Abstract

To evaluate the effects and radiation reaction of patients of primary hepatic carcinoma of I/II stage by the stereotactic body radiation therapy. Fifty-two patients of stage I/II primary hepatic carcinoma were treated with the γ-ray stereotactic body radiation therapy (γ-ray SBRT, stereotactic gamma ray body radiotherapeutic system , body γ-knife), including 10 patients of stage I and 42 patients of stage II. For γ-SBRT a stereotactic body frame for exact tumor localization, reproducible fixation, CT simulation, and 3-D treatment plan has been developed. A three dimensional margin of 1cm were added to GTV. Fifty percent isodose line was prescription dose line and covered 100% area of PTV and 70% isodose line covered more than 80% area of GTV. According to the tumors size, position and function of the liver, they were irradiated 3-5 Gy per fraction at 50% isodose line, 5 fraction per week and a total dose of 40-51 Gy at PTV margin, 60-70 Gy at GTV margin and 80∼102 Gy at tumor centrical area was delivered in 2∼3 weeks. The median follow-up duration was 48 months. The complete response rate (CR) and the overall response rate (CR+PR) were 46.2% and 80.8%, respectively, after 2-3months of the treatments. The 1-, 2-, 3-, 4- and 5-year overall survival rates were 82.7%, 75.0%, 58.3%, 42.8%and 34.3%, respectively. The major treatment-related acute gastrointestinal toxicities included nausea or vomiting.
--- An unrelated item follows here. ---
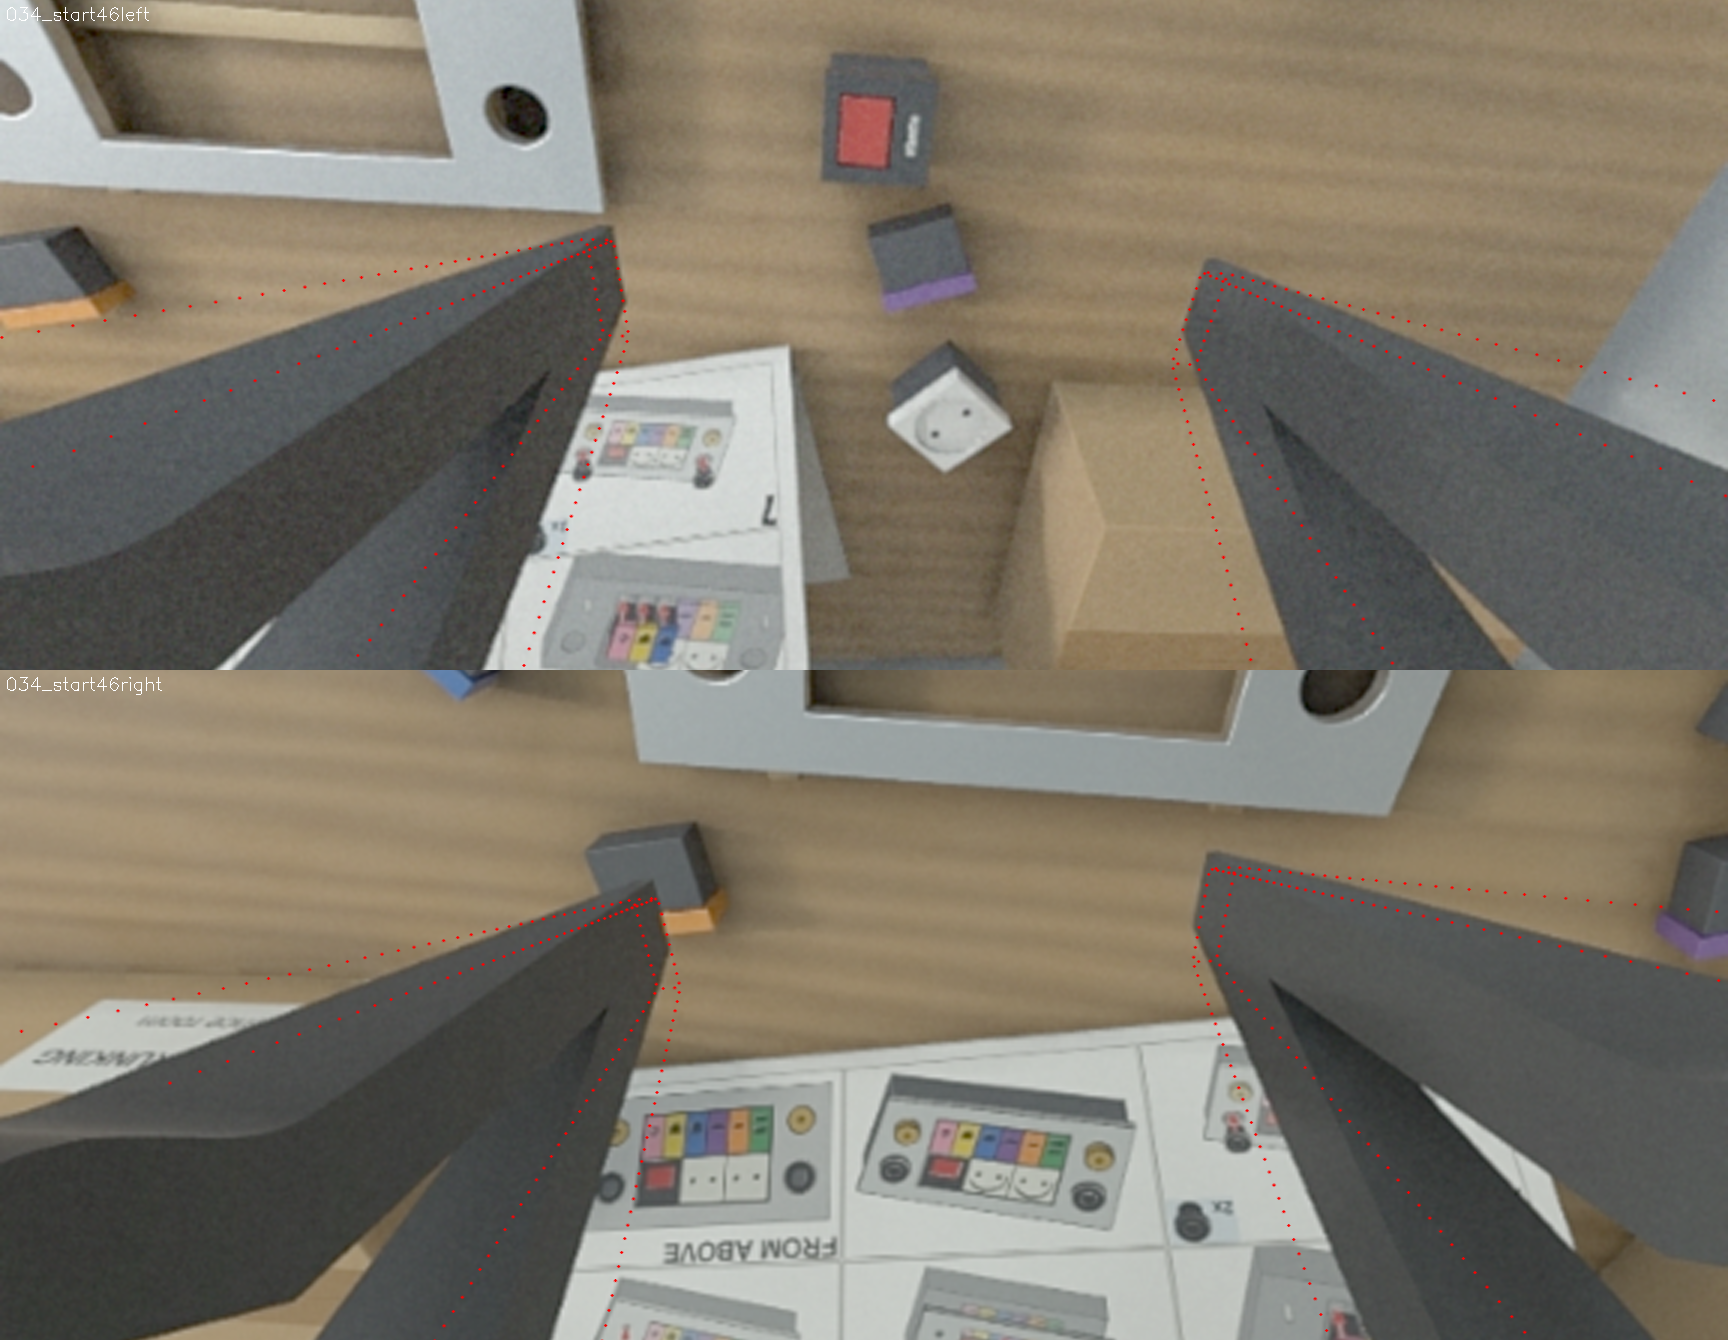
The incidence of Grade I/II gastrointestinal toxicities was 19.2%. The acute hematologic toxicities were 21.2% in Grade I, 11.5% in Grade II and 1.9% in Grade III. None of all patients was observed with acute hepatic toxicities during the treatment . Late hepatic toxicities were 13.5% in Grade I/II and 3.8% in Grade III. The whole process was bearable for all patients after allopathy. The γ-ray stereotactic body radiation therapy(γ-ray SBRT) is effective and safe which fraction schema of 3-5 Gy/fraction, 5 days a week with a total dose of 45∼51 Gy at 50% isodose line was delivered for patients with early stage primary hepatic carcinomas. It can improve the local control rate and survival rate for patients with stage I/II.